I'm guilty of using the word, whoa to mean a variety of things and, in all honesty, I don't think my horse knows what to think of it or if he does at all.

Yesterday I went on a trail ride with Cowboy and I tested a couple of the theories behind the Van Hargis demo and failed on both. 1.) He didn't seem to understand the word whoa, and 2.) He thought of me more as a passenger than an active rider.

I started to ride with much more energy and movement, which really got Cowboy to pick up the pace, even break into a trot until he understood I only wanted a faster walk, but when I'd stop, he'd keep going. It was clear the agreement Cowboy and I have is that he is in charge of our trail rides. I have to admit, he's a good horse, so it was kind of the good life for me. Being an active rider took more concentration and physical effort on my part.

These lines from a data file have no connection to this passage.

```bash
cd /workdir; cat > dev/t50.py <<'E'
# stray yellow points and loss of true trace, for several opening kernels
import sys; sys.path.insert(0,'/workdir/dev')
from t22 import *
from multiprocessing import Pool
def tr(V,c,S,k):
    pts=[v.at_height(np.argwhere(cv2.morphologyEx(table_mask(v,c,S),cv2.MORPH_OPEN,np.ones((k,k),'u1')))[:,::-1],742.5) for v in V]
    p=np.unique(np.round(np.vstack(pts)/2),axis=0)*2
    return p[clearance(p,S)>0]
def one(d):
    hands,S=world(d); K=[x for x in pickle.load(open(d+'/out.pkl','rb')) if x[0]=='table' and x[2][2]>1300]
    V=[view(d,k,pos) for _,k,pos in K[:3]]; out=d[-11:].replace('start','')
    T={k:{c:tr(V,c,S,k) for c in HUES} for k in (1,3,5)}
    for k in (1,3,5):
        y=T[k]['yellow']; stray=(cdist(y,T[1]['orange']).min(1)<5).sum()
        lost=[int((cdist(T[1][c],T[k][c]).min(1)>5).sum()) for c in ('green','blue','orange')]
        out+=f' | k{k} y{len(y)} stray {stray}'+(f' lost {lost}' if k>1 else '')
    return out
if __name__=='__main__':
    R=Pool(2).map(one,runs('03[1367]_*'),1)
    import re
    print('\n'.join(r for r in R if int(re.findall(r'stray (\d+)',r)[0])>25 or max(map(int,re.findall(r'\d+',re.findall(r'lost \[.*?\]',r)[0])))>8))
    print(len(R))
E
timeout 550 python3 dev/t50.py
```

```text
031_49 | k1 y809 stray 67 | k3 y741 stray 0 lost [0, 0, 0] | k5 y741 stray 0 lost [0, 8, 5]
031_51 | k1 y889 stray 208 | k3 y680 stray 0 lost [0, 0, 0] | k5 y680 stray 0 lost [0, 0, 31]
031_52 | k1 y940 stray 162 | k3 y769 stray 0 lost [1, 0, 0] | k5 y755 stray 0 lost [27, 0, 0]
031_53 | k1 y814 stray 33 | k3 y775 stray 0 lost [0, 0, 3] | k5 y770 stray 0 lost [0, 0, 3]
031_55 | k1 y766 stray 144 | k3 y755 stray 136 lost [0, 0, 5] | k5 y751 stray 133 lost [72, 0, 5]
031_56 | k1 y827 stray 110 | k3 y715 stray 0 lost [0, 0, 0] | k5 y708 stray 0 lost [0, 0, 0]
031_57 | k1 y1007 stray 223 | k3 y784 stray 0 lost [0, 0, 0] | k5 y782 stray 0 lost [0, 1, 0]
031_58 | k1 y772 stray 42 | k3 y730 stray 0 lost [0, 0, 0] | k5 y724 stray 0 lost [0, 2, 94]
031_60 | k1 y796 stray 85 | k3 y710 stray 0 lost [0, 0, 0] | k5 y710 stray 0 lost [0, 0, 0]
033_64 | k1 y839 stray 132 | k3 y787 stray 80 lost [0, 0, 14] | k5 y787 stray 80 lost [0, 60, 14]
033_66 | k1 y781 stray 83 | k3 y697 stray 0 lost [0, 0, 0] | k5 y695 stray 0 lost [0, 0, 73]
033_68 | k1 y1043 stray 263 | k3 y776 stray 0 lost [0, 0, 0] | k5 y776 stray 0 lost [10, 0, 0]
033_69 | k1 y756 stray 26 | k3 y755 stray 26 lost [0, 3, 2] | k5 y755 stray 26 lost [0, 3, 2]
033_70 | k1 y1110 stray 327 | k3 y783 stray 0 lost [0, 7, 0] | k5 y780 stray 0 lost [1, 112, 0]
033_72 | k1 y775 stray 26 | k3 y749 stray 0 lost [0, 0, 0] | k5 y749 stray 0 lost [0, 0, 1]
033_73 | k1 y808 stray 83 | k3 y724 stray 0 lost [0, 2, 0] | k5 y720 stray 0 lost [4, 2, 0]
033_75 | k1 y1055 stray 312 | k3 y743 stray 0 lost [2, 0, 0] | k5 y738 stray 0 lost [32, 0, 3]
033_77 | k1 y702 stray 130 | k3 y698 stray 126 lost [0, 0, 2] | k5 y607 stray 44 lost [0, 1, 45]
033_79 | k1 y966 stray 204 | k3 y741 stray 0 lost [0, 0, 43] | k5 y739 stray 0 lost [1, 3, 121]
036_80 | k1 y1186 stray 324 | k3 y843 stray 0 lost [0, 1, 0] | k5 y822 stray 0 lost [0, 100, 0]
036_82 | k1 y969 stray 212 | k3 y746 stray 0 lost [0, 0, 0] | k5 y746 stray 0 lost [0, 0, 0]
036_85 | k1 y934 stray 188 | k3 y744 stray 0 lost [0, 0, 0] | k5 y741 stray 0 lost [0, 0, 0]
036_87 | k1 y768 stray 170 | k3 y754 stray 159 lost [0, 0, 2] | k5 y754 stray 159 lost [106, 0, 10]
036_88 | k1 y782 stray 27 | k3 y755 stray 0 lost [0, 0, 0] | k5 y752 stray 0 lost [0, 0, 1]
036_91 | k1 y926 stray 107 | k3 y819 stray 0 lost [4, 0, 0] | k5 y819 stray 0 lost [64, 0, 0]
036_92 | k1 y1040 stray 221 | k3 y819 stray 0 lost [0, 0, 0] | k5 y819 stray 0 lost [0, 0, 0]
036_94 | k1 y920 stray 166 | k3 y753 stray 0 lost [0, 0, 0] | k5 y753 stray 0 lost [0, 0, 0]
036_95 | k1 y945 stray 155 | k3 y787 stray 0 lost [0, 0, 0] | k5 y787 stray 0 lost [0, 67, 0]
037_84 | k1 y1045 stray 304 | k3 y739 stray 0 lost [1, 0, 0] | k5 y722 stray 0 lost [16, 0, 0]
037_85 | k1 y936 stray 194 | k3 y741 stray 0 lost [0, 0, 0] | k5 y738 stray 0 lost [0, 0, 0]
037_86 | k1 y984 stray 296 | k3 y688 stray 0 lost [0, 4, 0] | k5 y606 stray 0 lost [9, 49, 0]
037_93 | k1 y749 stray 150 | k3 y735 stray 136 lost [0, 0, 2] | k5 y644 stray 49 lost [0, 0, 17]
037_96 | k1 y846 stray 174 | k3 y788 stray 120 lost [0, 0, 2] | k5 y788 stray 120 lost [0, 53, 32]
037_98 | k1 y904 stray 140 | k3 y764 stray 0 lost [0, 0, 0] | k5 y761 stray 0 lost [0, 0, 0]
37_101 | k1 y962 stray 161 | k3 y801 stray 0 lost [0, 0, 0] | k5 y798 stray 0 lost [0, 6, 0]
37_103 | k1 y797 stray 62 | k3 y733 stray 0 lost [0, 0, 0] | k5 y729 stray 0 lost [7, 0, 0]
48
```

There were two things I noticed that changed when I rode actively. 1.) Cowboy was very grumpy at the new arrangement. 2.) He did what I said to do when it came to doing something he didn't want to do.

I'm heading to see Hary Potter with my son, so more on this later....

9 comments:

  1. Getting in the habit of active riding is very tiring - at least I found it so. Your boy did sound like he accepted it once he got the idea.

    Hope you enjoyed HP - I thought it was pretty good.

    Painting looks hard - I've only ever done drawing and should do some more.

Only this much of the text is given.